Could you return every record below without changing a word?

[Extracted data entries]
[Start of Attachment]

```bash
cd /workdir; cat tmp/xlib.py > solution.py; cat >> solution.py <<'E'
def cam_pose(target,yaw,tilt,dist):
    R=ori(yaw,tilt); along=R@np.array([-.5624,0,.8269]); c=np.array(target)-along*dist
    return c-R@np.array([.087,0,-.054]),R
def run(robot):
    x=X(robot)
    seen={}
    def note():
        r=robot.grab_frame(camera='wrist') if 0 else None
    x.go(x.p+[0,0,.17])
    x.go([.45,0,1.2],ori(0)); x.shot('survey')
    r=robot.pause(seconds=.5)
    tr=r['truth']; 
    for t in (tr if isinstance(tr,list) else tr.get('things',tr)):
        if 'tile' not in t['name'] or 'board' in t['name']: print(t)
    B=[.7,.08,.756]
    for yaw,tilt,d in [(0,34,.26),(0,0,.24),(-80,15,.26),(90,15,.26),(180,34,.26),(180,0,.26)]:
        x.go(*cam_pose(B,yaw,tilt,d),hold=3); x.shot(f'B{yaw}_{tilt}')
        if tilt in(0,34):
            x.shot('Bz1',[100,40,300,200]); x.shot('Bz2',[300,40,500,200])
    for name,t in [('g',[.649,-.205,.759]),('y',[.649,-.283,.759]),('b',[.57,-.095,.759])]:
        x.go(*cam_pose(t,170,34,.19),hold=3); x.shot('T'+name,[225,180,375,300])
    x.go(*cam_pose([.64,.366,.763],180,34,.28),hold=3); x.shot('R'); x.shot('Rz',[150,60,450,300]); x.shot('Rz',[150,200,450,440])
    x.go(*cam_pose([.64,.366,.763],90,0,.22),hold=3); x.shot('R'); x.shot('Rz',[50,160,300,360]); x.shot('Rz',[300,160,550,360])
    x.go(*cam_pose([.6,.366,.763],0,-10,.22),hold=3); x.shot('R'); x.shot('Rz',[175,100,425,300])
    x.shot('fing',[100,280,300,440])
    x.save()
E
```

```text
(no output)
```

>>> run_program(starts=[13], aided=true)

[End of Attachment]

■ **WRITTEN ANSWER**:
```bash
cd /workdir; cat tmp/xlib.py > solution.py; cat >> solution.py <<'E'
def cam_pose(target,yaw,tilt,dist):
    R=ori(yaw,tilt); along=R@np.array([-.5624,0,.8269]); c=np.array(target)-along*dist
    return c-R@np.array([.087,0,-.054]),R
def run(robot):
    x=X(robot)
    seen={}
    def note():
        r=robot.grab_frame(camera='wrist') if 0 else None
    x.go(x.p+[0,0,.17])
    x.go([.45,0,1.2],ori(0)); x.shot('survey')
    r=robot.pause(seconds=.5)
    tr=r['truth']; 
    for t in (tr if isinstance(tr,list) else tr.get('things',tr)):
        if 'tile' not in t['name'] or 'board' in t['name']: print(t)
    B=[.7,.08,.756]
    for yaw,tilt,d in [(0,34,.26),(0,0,.24),(-80,15,.26),(90,15,.26),(180,34,.26),(180,0,.26)]:
        x.go(*cam_pose(B,yaw,tilt,d),hold=3); x.shot(f'B{yaw}_{tilt}')
        if tilt in(0,34):
            x.shot('Bz1',[100,40,300,200]); x.shot('Bz2',[300,40,500,200])
    for name,t in [('g',[.649,-.205,.759]),('y',[.649,-.283,.759]),('b',[.57,-.095,.759])]:
        x.go(*cam_pose(t,170,34,.19),hold=3); x.shot('T'+name,[225,180,375,300])
    x.go(*cam_pose([.64,.366,.763],180,34,.28),hold=3); x.shot('R'); x.shot('Rz',[150,60,450,300]); x.shot('Rz',[150,200,450,440])
    x.go(*cam_pose([.64,.366,.763],90,0,.22),hold=3); x.shot('R'); x.shot('Rz',[50,160,300,360]); x.shot('Rz',[300,160,550,360])
    x.go(*cam_pose([.6,.366,.763],0,-10,.22),hold=3); x.shot('R'); x.shot('Rz',[175,100,425,300])
    x.shot('fing',[100,280,300,440])
    x.save()
E
```

```text
(no output)
```

>>> run_program(starts=[13], aided=true)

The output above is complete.